( L - R ) Bush, Annan and Hu
WASHINGTON (AP):
President George W. Bush called yesterday for stiff sanctions on North Korea and stressed Washington had no intention of attacking the reclusive regime, even as Pyongyang warned of possible military reprisals if the United States did not stop "pestering" it about its claimed nuclear test.
Rejected meetings
Bush also rejected direct meetings with the North, just minutes after United Nations Secretary-General Kofi Annan called on the United States to hold bilateral talks with North Korea to ease deepening tensions.
U.S. officials said they hoped to circulate a revised U.N. resolution calling for sanctions on North Korea.
Meanwhile, Washington's partners in stalled North Korean nuclear negotiations took action on their own. Japan issued a volley of its own tough sanctions. China sent a special envoy for President Hu Jintao to Washington for talks.
And South Korea said it was making sure its troops were prepared for atomic warfare and may bolster its conventional forces as well. The top U.S. general in South Korea also said American soldiers were poised to repel any attack.
Amid the deepening unease, North Korea lashed out with threats of more nuclear tests and warned that U.N. sanctions would be tantamount to a declaration of war.
Annan urged North Korea not to escalate
an "extremely difficult" situation.
In a White House news conference, Bush said the United States remains committed to diplomacy but also "reserves all options to defend our friends in the region."
North Korea has said that one reason it tested an atomic weapon is fear of attack from the United States.
But Bush said the United States has "affirmed that we have no nuclear weapons on the Korean Peninsula. We affirmed that we have no intention of attacking North Korea."
Diplomatic measures
In answer to a question he asked himself - why the U.S. does not take military action against North Korea - Bush said: "I believe the Commander in Chief must try all diplomatic measures before we commit our military."

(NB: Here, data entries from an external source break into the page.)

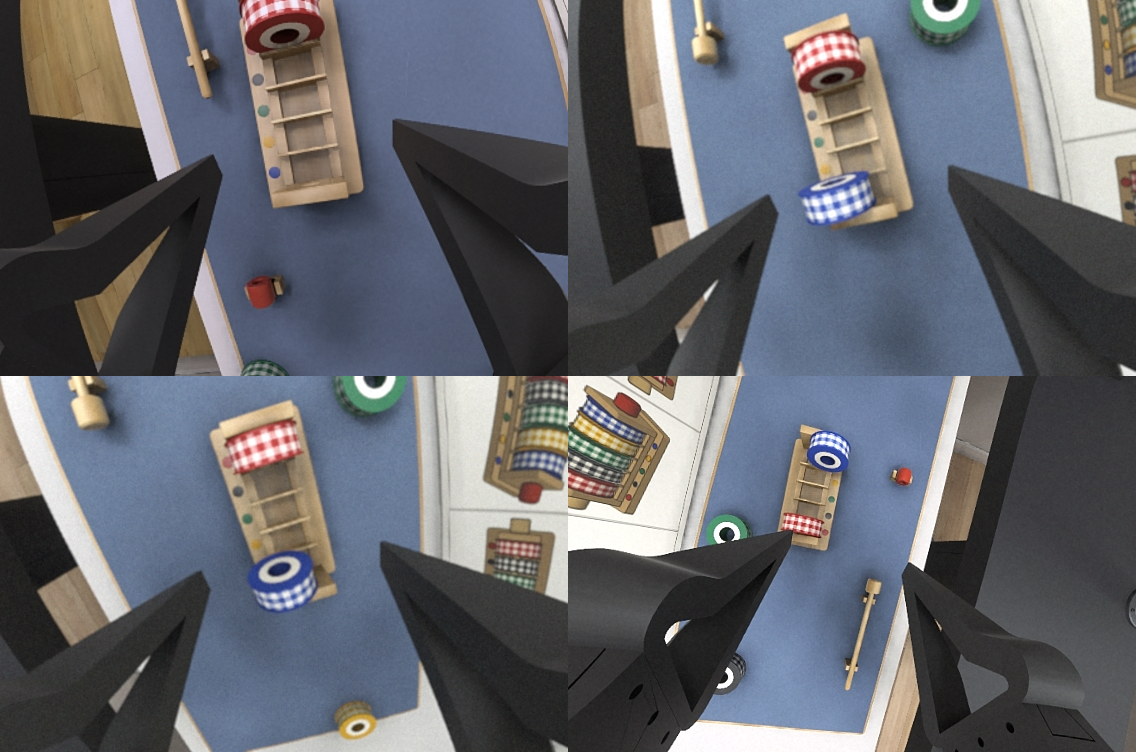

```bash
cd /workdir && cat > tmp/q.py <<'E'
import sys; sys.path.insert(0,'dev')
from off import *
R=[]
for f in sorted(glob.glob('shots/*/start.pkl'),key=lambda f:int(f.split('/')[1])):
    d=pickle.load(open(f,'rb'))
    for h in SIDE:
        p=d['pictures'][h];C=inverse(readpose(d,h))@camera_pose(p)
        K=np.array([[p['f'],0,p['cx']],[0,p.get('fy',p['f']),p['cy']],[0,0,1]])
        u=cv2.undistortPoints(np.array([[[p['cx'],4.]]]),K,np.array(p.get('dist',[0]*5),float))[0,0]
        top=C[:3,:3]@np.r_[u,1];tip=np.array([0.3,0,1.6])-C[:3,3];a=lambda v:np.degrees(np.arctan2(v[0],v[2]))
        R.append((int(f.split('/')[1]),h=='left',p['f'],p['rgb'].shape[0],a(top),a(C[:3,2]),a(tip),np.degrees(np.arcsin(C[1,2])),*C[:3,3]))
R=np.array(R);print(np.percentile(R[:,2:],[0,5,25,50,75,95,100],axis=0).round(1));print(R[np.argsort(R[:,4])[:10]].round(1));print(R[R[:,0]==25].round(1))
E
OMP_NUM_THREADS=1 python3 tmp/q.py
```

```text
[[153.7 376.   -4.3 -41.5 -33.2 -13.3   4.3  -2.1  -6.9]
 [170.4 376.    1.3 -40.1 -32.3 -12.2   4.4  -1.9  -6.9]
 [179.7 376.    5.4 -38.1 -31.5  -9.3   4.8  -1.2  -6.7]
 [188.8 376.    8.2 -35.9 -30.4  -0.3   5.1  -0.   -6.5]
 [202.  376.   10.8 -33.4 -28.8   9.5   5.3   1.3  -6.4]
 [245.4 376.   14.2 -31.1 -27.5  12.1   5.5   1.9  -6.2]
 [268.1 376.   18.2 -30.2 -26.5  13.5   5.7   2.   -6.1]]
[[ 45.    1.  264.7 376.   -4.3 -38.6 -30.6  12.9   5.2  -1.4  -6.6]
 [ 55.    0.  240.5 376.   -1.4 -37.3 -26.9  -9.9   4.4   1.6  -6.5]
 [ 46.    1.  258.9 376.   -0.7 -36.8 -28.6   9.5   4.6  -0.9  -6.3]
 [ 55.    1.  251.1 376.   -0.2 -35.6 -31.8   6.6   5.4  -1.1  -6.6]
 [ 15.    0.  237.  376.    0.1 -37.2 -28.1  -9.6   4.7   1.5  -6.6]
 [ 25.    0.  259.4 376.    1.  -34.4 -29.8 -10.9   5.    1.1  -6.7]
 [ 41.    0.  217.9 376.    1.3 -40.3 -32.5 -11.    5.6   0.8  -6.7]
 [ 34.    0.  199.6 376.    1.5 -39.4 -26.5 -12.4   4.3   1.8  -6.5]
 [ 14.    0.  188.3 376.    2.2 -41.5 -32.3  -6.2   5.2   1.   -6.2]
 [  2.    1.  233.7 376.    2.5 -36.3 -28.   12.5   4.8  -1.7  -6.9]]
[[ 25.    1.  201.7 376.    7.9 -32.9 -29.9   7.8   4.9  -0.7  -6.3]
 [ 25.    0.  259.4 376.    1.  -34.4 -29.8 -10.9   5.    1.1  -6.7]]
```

North Korea, in its first formal statement since Monday's claimed bomb test, hailed the blast as a success and said attempts by the outside world to penalise North Korea with sanctions would be considered an act of war.
Further pressure will be countered with physical retaliation, the North's Foreign Ministry warned in a statement carried by the official Korean Central News Agency.
"If the U.S. keeps pestering us and increases pressure, we will regard it as a declaration of war and will take a series of physical corresponding measures," the statement said, without specifying what those measures could be.
Unfazed by the threats, Japan announced a crackdown meant to hit the economic lifeline to the North's 1-million-member military, the world's fifth largest.
The new measures ban North Korean imports and prohibit ships from the impoverished nation from entering Japanese ports. North Korean nationals will also be barred from entering Japan, with limited exceptions, the Cabinet Office said after an emergency meeting.
"Japan is in gravest danger, if we consider that North Korea has advanced both its missile and nuclear capabilities," Prime Minister Shinzo Abe told reporters following the meeting. "These measures were taken to protect the peace."
A ban on imports and ships would be a blow to North Korea, whose produce like clams and mushrooms earns precious foreign currency on the Japanese market. Ferries have long served as a major conduit of communication and cash between the two countries, which have no diplomatic relations.
Japan stepped up sanctions even before the U.N. Security Council finished debating a U.S.-backed proposal that would further punish the North.
Washington has asked the council to impose a partial trade embargo including strict limits on North Korea's weapons exports and freezing related financial assets. All goods sent to North Korea would be inspected too, to filter materials that could be made into nuclear, chemical or biological weapons.
North Korea's No. 2 leader Kim Yong Nam threatened in an interview with a Japanese news agency that there would also be more nuclear tests if Washington continued what he called its "hostile attitude."
"The issue of future nuclear tests is linked to U.S. policy toward our country," Kim Yong Nam was quoted as saying by Kyodo News agency when asked if Pyongyang will conduct more tests.
Along the razor-wired no-man's-land separating the divided Koreas, communist troops were more boldly trying to provoke their southern counterparts: spitting across the demarcation line, making throat-slashing hand gestures, flashing their middle finger and trying to talk to the troops, said U.S. Army Maj. Jose DeVarona, adding that the overall situation was calm.
On the streets of North Korea's capital, it seemed like business as usual. Video by AP Television News showed people milling about Kim II Sung square in Pyongyang and rehearsing a performance for the 80th anniversary of the "Down with Imperialism Union."
South Korean Defence Minister Yoon Kwang-ung said Seoul could enlarge its conventional arsenal to deal with a potentially nuclear-armed North Korea.
In rare direct criticism of the communist regime from Seoul, South Korean President Roh Moo-hyun said the security threat cited by North Korea "either does not exist in reality, or is very exaggerated," according to South Korea's Yonhap news agency.
He spoke even as South Korea's military was checking its readiness for nuclear attack, Yonhap said. The Joint Chiefs of Staff recommended improving the military's defences, possibly with state-of-the-art weapons to destroy nuclear missiles, the report said.